2005年10月23日
仙台日帰り
第16回日本嗜癖行動学会、最終日一般公開シンポ「家庭内の暴力ーこの10年をふりかえるー」のコーディネーターを引き受けたため、朝7時20分の「こまち」で仙台入り。
昨日はべてるの向谷地さんがシンポ企画者の鈴木俊博さんとトークセッションをしたらしい、会えなくて残念!。
DVも虐待も制度化(不十分とはいえ)されてからは、虐待系、DV系(加害者系、被害者系)、アディクション業界系と分化が進み、相互交流はあまりないのが現状だ。ないどころか、けっこう対立もあったりして。
今回のシンポは平川和子さん、坂上香さん、福井和恵さんというシンポジストの人選の妙も影響して、カオス的調和(矛盾するが)を感じさせるものだった。そう、10年前に「逃げる人、殴る人」というテーマで、同じ仙台で学会が開かれたのだったねえ、そのときもこんなカオスだったよねえ、という感懐を抱かされる。
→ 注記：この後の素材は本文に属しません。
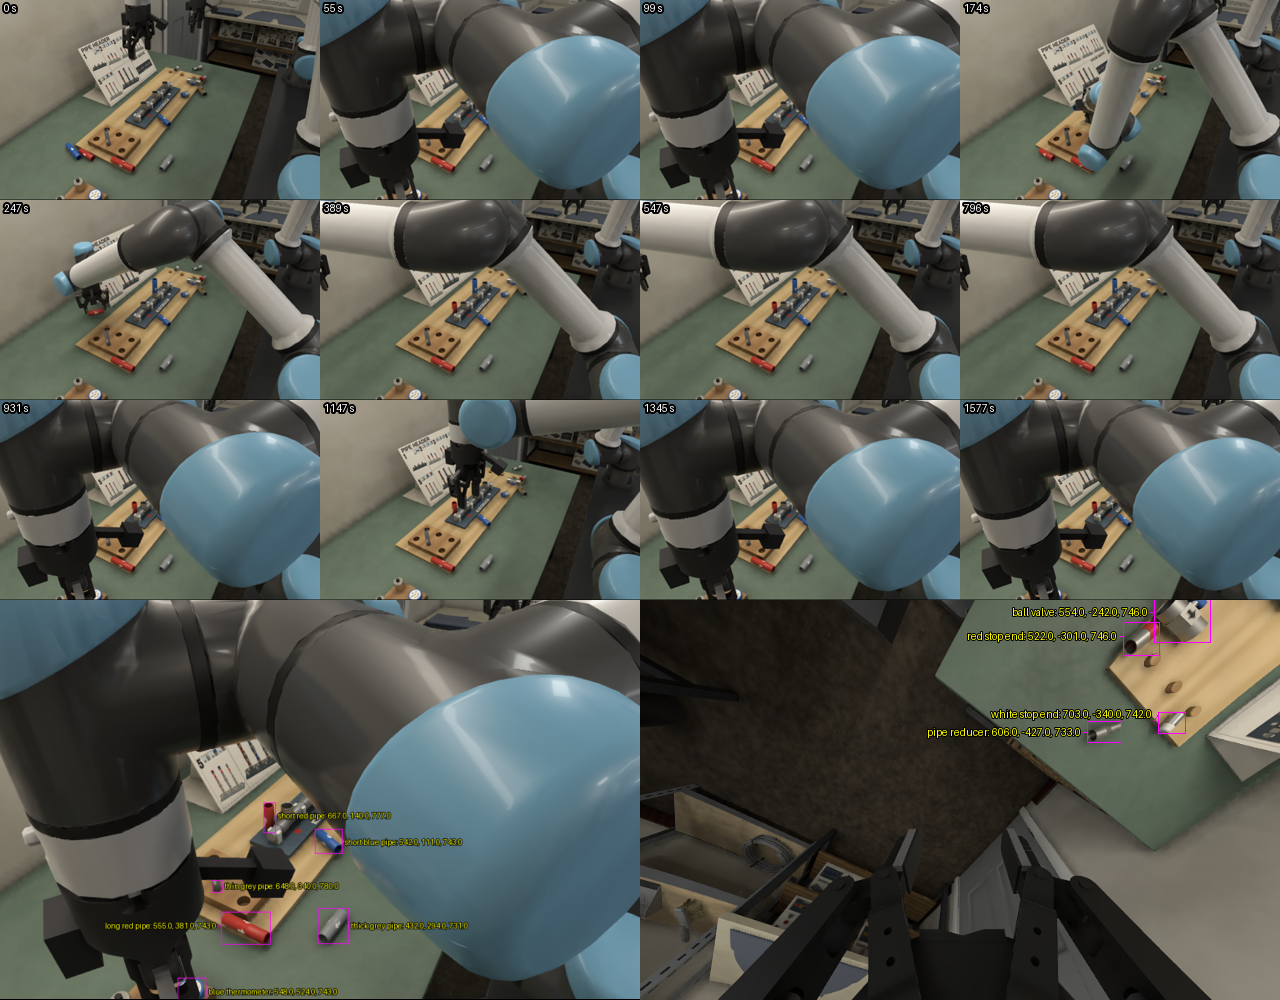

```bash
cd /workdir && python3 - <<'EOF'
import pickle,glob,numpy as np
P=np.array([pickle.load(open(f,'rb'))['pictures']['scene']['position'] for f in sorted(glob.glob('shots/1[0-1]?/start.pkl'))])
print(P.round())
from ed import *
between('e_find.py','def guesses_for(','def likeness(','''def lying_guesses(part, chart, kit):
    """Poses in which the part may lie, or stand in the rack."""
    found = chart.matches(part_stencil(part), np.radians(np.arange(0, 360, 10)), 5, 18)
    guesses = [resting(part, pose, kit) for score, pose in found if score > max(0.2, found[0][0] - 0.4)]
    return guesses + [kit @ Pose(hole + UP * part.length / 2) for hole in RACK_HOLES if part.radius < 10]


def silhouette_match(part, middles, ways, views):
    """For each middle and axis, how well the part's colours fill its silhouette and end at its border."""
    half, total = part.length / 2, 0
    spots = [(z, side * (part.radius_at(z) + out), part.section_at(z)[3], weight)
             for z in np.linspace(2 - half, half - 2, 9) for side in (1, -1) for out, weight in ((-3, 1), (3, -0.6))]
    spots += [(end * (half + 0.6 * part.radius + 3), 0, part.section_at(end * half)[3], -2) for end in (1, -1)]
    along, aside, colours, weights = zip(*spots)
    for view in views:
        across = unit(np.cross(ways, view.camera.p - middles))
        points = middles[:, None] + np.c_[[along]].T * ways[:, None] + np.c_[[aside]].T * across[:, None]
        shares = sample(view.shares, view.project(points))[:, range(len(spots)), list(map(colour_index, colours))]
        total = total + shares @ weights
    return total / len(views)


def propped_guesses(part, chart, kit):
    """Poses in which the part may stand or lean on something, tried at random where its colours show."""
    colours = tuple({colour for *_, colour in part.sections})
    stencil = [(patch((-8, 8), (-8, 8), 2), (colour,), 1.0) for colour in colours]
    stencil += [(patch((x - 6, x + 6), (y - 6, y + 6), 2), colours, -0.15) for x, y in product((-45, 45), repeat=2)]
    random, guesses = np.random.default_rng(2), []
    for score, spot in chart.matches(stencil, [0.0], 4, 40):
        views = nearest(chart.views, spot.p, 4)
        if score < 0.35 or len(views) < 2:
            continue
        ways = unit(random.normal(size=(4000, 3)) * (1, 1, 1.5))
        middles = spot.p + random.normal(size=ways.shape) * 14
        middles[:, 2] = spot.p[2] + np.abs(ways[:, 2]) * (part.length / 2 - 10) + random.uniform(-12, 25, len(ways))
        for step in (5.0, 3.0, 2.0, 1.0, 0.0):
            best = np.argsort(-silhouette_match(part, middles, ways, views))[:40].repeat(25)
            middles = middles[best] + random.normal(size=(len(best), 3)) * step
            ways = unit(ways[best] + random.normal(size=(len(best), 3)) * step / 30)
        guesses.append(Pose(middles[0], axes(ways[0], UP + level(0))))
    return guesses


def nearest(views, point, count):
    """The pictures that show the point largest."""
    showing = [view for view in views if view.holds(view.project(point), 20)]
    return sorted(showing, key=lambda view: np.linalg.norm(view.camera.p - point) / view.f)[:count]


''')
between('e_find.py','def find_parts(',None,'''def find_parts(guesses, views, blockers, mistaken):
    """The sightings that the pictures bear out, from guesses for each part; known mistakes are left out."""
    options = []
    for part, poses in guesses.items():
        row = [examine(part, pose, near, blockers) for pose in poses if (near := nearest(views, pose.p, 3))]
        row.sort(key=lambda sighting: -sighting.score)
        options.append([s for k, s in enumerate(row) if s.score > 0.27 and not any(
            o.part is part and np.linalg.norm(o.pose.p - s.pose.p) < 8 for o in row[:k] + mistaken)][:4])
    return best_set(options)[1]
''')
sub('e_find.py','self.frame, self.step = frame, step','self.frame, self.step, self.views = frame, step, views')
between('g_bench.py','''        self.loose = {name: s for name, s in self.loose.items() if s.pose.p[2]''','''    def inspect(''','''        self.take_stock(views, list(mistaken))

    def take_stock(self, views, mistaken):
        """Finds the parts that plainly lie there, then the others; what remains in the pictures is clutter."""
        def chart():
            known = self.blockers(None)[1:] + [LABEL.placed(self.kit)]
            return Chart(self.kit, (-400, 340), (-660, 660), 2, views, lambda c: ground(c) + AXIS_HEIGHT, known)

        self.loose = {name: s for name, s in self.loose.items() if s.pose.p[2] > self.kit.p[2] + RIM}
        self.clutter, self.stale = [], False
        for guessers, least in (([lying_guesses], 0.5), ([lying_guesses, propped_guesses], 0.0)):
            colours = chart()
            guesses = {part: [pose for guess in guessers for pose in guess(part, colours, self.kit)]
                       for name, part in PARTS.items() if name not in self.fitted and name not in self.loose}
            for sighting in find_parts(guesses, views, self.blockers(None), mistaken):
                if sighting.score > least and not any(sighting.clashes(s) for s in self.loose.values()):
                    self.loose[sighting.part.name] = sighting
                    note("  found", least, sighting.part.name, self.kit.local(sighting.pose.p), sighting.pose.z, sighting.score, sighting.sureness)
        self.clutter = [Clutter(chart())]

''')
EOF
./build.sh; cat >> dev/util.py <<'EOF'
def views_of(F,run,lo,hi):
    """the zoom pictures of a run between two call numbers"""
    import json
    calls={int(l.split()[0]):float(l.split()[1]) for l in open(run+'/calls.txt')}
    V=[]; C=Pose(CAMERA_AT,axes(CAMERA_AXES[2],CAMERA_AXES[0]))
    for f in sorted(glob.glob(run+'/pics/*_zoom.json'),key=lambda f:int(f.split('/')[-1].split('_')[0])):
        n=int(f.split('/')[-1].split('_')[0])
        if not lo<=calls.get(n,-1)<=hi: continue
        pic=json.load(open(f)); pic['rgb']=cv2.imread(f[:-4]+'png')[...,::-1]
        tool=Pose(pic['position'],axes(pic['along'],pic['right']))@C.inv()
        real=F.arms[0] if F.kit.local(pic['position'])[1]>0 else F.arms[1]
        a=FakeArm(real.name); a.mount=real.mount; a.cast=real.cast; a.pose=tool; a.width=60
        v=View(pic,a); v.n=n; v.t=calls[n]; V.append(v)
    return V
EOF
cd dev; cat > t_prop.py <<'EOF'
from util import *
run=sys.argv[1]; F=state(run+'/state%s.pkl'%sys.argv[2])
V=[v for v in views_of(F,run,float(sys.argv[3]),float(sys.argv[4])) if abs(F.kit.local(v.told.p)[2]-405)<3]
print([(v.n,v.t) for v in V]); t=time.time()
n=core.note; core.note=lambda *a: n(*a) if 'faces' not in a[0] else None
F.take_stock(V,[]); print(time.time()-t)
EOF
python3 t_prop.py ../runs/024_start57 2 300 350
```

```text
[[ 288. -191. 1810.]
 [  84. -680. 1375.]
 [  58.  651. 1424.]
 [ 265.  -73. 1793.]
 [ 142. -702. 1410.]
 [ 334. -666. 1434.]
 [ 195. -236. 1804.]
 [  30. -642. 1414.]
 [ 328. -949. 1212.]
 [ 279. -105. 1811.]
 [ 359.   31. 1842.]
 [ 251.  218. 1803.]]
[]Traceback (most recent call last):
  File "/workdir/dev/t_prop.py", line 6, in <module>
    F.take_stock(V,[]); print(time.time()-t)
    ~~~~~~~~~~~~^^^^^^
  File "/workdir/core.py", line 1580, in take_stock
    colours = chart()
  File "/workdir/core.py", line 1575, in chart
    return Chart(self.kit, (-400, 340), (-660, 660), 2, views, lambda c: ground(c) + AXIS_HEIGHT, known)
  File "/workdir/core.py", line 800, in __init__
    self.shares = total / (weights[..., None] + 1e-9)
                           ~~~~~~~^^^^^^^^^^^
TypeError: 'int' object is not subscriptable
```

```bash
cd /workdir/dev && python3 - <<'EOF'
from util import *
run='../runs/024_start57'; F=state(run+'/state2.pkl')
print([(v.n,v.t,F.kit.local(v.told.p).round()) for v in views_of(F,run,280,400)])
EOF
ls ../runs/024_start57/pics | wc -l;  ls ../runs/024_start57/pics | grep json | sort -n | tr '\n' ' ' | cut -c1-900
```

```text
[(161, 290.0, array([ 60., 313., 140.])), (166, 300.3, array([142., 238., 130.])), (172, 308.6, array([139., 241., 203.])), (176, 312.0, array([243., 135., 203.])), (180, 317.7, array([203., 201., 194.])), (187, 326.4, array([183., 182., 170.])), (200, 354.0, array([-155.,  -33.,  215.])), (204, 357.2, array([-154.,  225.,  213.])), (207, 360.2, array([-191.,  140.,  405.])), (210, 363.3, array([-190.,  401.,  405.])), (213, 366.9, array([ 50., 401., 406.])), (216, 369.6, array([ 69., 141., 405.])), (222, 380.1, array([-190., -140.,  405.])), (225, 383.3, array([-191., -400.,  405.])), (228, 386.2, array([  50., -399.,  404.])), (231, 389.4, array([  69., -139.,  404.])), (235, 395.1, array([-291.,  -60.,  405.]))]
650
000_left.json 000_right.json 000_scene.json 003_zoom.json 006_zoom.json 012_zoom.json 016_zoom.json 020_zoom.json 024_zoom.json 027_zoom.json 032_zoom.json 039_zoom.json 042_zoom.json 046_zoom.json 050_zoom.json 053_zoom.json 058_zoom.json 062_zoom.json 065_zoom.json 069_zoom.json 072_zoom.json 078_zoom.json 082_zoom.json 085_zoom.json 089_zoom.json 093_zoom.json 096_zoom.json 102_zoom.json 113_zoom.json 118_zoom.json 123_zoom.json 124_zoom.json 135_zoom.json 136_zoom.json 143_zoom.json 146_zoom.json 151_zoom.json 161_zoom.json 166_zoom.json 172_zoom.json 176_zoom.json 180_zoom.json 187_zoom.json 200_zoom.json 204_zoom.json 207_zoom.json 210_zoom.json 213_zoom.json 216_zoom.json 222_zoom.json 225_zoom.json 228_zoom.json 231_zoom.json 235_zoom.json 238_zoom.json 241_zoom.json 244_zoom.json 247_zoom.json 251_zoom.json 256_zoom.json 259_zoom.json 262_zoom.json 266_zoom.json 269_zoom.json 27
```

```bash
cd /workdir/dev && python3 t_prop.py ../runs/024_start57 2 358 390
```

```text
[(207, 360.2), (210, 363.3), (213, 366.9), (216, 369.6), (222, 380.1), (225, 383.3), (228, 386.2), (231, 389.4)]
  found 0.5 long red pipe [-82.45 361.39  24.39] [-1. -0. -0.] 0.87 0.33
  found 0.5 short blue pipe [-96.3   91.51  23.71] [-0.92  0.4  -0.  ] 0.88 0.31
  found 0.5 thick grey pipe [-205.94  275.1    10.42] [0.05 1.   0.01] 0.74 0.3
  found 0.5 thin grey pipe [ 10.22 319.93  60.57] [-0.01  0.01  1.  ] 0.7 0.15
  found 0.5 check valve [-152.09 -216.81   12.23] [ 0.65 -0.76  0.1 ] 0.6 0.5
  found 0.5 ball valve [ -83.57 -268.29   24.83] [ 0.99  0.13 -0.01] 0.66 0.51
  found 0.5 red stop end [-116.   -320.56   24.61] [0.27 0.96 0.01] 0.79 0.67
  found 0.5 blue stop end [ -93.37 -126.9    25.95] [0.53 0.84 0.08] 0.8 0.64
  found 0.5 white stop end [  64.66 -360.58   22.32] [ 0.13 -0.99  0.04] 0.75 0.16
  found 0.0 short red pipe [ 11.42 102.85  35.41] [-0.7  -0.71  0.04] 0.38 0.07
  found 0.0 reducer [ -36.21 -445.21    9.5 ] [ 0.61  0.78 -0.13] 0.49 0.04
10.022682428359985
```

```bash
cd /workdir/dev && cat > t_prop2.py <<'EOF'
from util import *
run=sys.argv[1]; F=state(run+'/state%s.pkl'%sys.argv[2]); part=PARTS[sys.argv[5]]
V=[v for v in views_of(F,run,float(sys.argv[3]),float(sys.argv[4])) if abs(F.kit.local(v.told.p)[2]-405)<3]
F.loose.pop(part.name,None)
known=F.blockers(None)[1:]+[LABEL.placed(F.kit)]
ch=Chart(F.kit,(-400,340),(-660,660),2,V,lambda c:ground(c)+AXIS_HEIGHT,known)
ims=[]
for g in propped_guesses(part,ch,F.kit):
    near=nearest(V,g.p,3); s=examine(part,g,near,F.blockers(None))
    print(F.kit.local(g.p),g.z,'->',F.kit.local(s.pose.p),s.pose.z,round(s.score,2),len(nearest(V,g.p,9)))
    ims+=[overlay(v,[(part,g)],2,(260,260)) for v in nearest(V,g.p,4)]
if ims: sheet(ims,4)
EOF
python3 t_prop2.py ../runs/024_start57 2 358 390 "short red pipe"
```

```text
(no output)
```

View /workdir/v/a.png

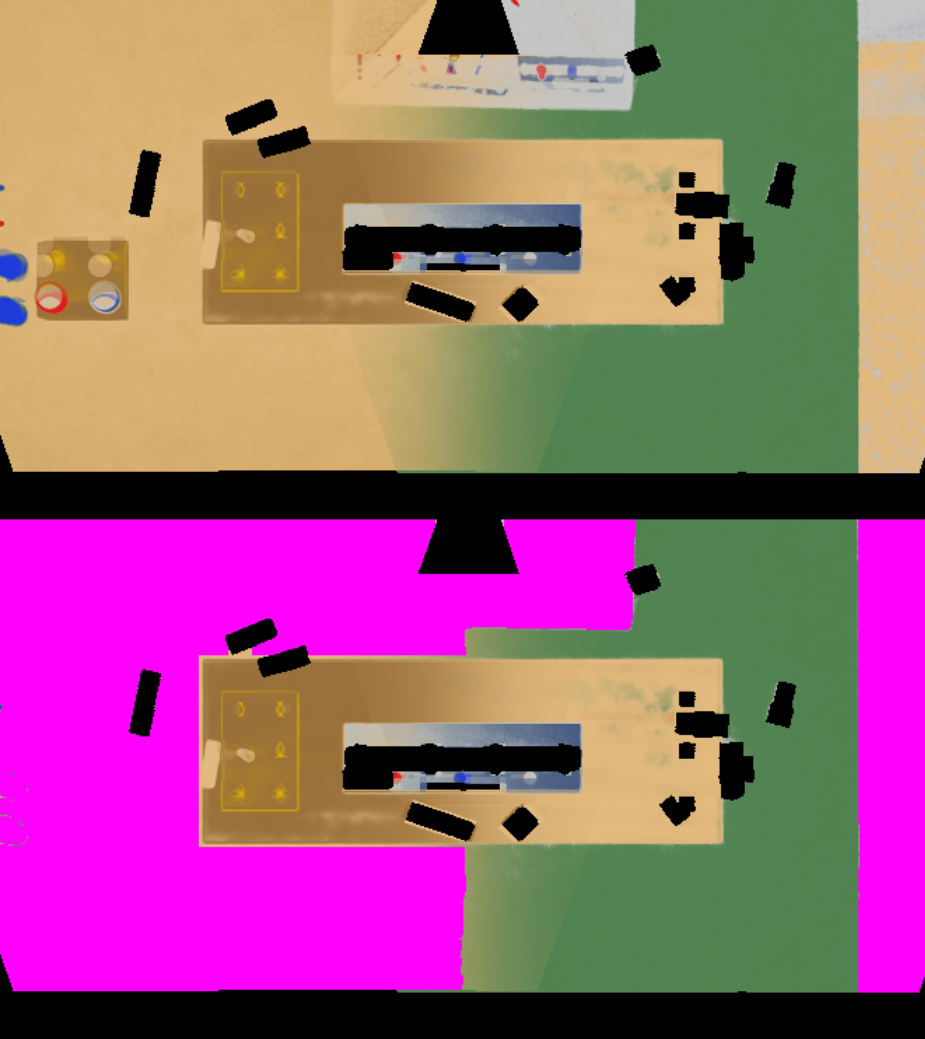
そして、たしかあの青葉通り(定禅寺通り?)のケヤキ並木に面した喫茶店で、わたしは西山明さんと対談を録音したっけ・・10年前の6月だった。その内容は「アダルト・チルドレン」に収録されたのだった。そして今西山さんはすでにこの世を去った。
妙に生暖かい曇天の秋の空を見上げて、あのとき10年後をこのように想像したのだろうか、と思った。
午後は斎藤先生の記念講演「被害者と加害者の物語」。
久々に最後まで通して聞く(いったい何年ぶりだろう)。ぜんぜん髪が減ってないじゃん、白髪もないじゃん、なんてケチをつけながら途中で少し眠ったが、いやあ、けっこう面白かった。
多くの男性学研究者からは「男権主義的斎藤」をガンガン批判してくれ、と言われたりするんだけど、やっぱ性的虐待をめぐる日本の現状にかなり怒っている彼を目の当たりにすると、それでも主張はまともだよね、と言う気になる。
たぶん「アディクションと家族」誌の鼎談でみそぎというか手打ちが終わったせいもあるのか、それともわたしが成長したのか、あの10年前の今頃の愁嘆場は歳月が風化させてくれた気もしている。
家族の根幹のタブー近親姦をめぐるバックラッシュと「残りの人生、闘い続けるんだ!」との闘争宣言で締めくくられた講演だったが、しり上がりにボルテージが上がっていく。彼の講演は怒りに比例して面白くなるのは否めない。
今後彼ら(宮崎哲哉など)のターゲットは全部僕になるだろう、だって。そ、それから「僕と信田さんだろうね、矢面に立たされるのは」だって(汗)。
論座の「記憶を裁くのは誰か」というわたしの文を、斉藤先生はとても高く評価してくれており、鼎談もあってか、いつの間にかわたしは斉藤先生にとって共同戦線を組む存在と化していたのである。
加害者プログラムのこともあり、性犯罪のこともあり、共依存のこともあり、10周年のこともあり、カナダ行きのこともあり・・・とにかく何がなんだかわからない、それこそカオスのような頭を抱えているが、軸にあるのは最後までタブーとされた性被害の女性(男性)のことである。
やっべー、というのはヨチヨチ歩きの男の子が最初に口に出すジェンダーに彩られた言葉である。まねしよう、「超やっべー!」
帰りに出口でまた斎藤先生とばったり。
「いっしょにがんばろう」だって・・(汗)、「これからさあ、秘書とCSPPの卒業生と温泉行くんだけど、あなたも行かない?」
「まっさかあ、わたしが先生といっしょに温泉入るんですか?!」
そう笑いながらわたしは仙台市民会館からタクシーに乗って仙台駅に向かったのだった。